Because the tracks have a non-zero length contact patch, there will
still be scuffing at the extreme ends. Tight radius turns will have scuffing
along nearly the entire length. For heavy vehicles, replace "scuff" with
"tearing up of the pavement".

The air pressure in your tires is the ground pressure of your vehicle, if the
tires are soft rubber slicks. If they have any tread pattern, the ground
pressure is higher. High pressure is better for fuel

From: John Atkinson <johnmatkinson@y...>

Date: Tue, 13 Jan 2009 04:17:09 -0600

Subject: Re: [GZG] AFV ground pressure ( was Re: New to the list, and 2 questions: lift/jump infantry)

> On Mon, Jan 12, 2009 at 5:33 PM, Damo <damosan@gmail.com> wrote:

Essentially. Some have a specific pivot steer setting on the shifter.

From: Ryan Gill <rmgill@m...>

Date: Tue, 13 Jan 2009 09:26:08 -0500

Subject: Re: [GZG] AFV ground pressure ( was Re: New to the list, and 2 questions: lift/jump infantry)

> At 3:57 PM -0500 1/12/09, Tom B wrote:

Contact patch size varies with air pressure. Air pressure varies the
deformation of the tire at speed and also controls the temperature of the
tire. One of the tricks of off road performance is increasing your contact
patch as much as possible and running low air pressure. Bead locks and divided
disk rims help this as they allow a lower air pressure but prevent the tire
bead from popping off.

> But by this logic, I could pile 3 M109s stacked

Does your car weigh as much as an M109? Tracked vehicles are usually armored
in military service. You have to get that weight down on the ground and still
be mobile. Wheeled vehicles of the same weight have less surface area and have
a subsequently higher ground pressure.

> OTOH, when my car takes a corner, the wheels

You can steer by slowing a track. Brakes aren't an ON or OFF issue in Armoured
vehicles. The more progressive the brakes are, the easier it is to slow a
track for fine control. Bren carriers do it a different way, they warp the
tracks by moving one of the bogie sets side to side. This curves the tracks.

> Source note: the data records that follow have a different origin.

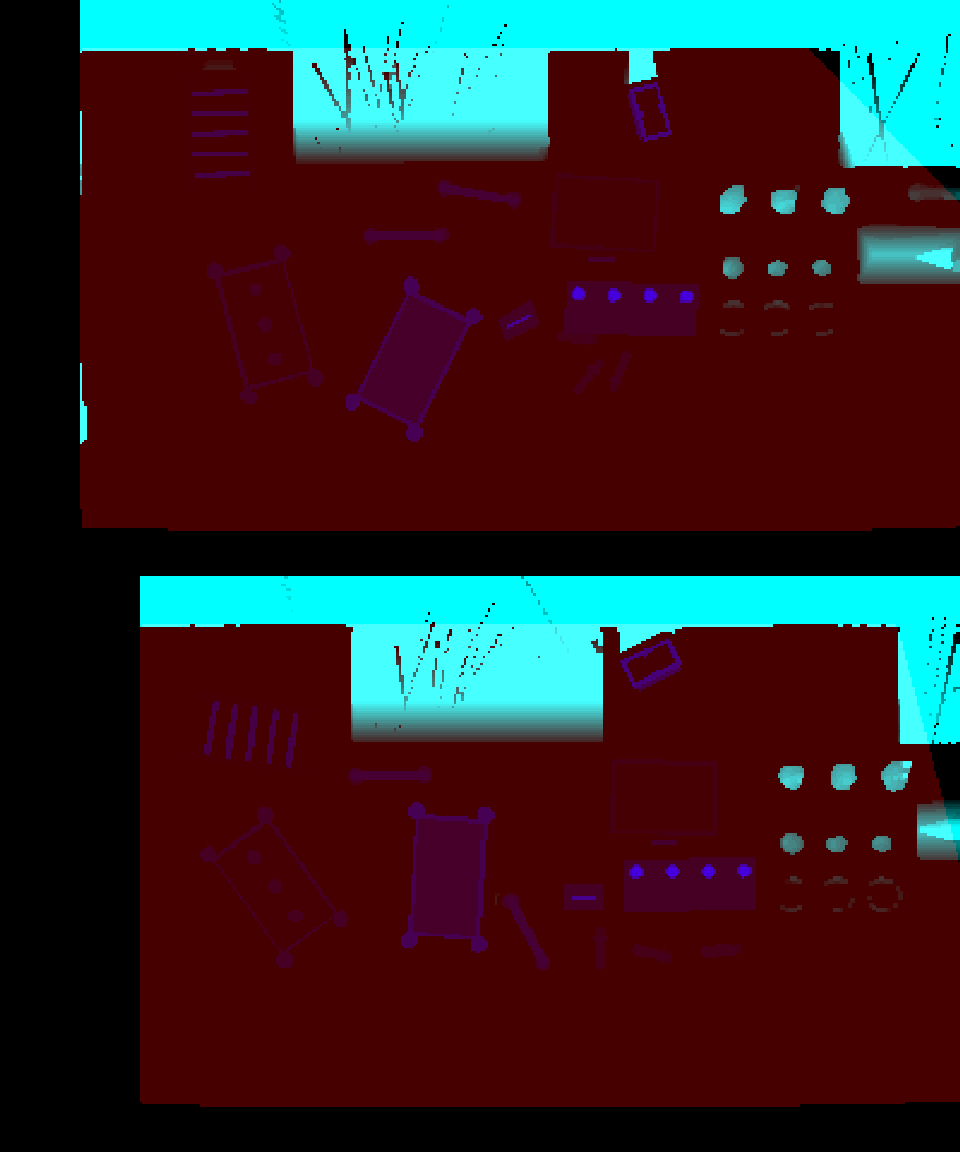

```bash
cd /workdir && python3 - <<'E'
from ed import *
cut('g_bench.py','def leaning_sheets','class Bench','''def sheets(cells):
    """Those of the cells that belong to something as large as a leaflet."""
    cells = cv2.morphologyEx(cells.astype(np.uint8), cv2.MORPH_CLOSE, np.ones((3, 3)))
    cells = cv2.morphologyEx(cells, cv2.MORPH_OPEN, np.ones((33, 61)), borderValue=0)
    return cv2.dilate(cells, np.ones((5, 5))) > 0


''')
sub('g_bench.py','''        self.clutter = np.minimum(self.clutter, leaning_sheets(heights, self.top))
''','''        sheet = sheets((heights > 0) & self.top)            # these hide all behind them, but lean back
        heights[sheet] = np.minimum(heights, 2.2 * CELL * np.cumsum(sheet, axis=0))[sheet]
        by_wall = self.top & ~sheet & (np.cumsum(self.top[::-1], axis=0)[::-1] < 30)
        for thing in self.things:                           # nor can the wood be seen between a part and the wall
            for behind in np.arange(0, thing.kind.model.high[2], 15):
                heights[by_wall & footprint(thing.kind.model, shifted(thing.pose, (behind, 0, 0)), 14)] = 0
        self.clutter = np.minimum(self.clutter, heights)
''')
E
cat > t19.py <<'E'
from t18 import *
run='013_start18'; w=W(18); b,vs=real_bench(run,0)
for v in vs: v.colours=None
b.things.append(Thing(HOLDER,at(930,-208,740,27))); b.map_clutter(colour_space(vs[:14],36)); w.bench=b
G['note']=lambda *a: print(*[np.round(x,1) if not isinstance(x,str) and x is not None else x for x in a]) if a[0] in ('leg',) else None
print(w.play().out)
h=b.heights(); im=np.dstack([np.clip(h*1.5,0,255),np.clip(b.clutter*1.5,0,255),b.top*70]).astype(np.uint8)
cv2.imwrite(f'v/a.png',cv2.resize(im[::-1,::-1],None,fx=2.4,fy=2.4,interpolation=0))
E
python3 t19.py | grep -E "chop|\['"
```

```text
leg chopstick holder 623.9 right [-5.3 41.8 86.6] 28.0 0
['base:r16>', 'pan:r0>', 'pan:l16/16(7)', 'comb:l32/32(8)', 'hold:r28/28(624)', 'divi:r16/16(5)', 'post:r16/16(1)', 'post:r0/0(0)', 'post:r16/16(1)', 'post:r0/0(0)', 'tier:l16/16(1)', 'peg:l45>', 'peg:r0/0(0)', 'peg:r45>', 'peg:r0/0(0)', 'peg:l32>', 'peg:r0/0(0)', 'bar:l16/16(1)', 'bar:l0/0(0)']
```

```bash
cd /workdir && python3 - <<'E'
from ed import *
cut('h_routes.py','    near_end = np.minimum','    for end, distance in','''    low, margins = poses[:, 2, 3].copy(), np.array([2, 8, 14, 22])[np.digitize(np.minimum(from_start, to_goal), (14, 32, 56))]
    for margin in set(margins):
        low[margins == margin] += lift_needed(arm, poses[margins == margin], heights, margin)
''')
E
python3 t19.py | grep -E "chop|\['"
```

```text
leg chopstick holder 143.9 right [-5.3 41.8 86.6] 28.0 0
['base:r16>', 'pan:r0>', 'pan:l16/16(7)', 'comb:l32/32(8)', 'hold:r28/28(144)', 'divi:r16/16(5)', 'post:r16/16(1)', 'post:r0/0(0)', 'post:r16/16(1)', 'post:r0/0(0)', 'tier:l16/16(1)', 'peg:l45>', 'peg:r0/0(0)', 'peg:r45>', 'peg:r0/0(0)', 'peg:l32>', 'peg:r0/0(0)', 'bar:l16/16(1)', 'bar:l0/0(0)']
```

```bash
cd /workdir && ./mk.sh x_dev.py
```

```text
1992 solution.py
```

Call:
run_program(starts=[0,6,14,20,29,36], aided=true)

> I've also seen tanks driving through small

It's also size. I've navigated my dingo through tight spaces and didn't hit
anything. I've done the same with a Bren Carrier and a Weasel. The usual
reason for a tank knocking off a part of a building is the driver just doesn't
have the precise point to turn down because he can't see it. Drive a big truck
some time.

> I recall in High School (in Southern Alberta)

That's just a weight issue. Driver should have had a ground guide or at a
minimum, gotten out walked where he was about to back up and then done it
slowly. Modern AFVs are getting rear facing cameras for this purpose as there
are tactical moments where you want to reverse quickly.